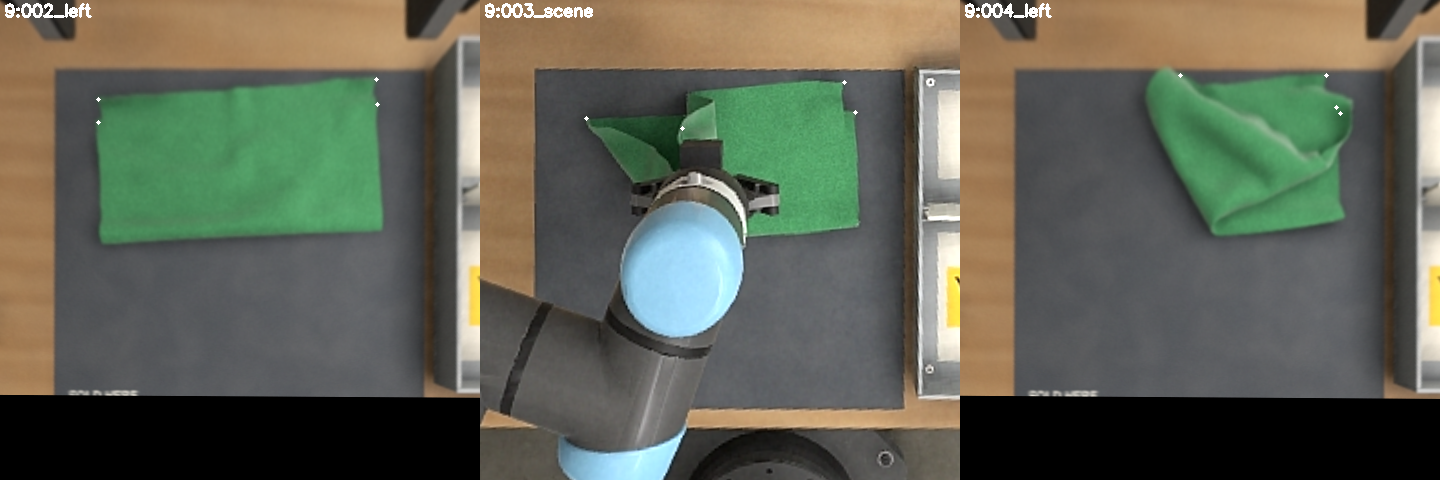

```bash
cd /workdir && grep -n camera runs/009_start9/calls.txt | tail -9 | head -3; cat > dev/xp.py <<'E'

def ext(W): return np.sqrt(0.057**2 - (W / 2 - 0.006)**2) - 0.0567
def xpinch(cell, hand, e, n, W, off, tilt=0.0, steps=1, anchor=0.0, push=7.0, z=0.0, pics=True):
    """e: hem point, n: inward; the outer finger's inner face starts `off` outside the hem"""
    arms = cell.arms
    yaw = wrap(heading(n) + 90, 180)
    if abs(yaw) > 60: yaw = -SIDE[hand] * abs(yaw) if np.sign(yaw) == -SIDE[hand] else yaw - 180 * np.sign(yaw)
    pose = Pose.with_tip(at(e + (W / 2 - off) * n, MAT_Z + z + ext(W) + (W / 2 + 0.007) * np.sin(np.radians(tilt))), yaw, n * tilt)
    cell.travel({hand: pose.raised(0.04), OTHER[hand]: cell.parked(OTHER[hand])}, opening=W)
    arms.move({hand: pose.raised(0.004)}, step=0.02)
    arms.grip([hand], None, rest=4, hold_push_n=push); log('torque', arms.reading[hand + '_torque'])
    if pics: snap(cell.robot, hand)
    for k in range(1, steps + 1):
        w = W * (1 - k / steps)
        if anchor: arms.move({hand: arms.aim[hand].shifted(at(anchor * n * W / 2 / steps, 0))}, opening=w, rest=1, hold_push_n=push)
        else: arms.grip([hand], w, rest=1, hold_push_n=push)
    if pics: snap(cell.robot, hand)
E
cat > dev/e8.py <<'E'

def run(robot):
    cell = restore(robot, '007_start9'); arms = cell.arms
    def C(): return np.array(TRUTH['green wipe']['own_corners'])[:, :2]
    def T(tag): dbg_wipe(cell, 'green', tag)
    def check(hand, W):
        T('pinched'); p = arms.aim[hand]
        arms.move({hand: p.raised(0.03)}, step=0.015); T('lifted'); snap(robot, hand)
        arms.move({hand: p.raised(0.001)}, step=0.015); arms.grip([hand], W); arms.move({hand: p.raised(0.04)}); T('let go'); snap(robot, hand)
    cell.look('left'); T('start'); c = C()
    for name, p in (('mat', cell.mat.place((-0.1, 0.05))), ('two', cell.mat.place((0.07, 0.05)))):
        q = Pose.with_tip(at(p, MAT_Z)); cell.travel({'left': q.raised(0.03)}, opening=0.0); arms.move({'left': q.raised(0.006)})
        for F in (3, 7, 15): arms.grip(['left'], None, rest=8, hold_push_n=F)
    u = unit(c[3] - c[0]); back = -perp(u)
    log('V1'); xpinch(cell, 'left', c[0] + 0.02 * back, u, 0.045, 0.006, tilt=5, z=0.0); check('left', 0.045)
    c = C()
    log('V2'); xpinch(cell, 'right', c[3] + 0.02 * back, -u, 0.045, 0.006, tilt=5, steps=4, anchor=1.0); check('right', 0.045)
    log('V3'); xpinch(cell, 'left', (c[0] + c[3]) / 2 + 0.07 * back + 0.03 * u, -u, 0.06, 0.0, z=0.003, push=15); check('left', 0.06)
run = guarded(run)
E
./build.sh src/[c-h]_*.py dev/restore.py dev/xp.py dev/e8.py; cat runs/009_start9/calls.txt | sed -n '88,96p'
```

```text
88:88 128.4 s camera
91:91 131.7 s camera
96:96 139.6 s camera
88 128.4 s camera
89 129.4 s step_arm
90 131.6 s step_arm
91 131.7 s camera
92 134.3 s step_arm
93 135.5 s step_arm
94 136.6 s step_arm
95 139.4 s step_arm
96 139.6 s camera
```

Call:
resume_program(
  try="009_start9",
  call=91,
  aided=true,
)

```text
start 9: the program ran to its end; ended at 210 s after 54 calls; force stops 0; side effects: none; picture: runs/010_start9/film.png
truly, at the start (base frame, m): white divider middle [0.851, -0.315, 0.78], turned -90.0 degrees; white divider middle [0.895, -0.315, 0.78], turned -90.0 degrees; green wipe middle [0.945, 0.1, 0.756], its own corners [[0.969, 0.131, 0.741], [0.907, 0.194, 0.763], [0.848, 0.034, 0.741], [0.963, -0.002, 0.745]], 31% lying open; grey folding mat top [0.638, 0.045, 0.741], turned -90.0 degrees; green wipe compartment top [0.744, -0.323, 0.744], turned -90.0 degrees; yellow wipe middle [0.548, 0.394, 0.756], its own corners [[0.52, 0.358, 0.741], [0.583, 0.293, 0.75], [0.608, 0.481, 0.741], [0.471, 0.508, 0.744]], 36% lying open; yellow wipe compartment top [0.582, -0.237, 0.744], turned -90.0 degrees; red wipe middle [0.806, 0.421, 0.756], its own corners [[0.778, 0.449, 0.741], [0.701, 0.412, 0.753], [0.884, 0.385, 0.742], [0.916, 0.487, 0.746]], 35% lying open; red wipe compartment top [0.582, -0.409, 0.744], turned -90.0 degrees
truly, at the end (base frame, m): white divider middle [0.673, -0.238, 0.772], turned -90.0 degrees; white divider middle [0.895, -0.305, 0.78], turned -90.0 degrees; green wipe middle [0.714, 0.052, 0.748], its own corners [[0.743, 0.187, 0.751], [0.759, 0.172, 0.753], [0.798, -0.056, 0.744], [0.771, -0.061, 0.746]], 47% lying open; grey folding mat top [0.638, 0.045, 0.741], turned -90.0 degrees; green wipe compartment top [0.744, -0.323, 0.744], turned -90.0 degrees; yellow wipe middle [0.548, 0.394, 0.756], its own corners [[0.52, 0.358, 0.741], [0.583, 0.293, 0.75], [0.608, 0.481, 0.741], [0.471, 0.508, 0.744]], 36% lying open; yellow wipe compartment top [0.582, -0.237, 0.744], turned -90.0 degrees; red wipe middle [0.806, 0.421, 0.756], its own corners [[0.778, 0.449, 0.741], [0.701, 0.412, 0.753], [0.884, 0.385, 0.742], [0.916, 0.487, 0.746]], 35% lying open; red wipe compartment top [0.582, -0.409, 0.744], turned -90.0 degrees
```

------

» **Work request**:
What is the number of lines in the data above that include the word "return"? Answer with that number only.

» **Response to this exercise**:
2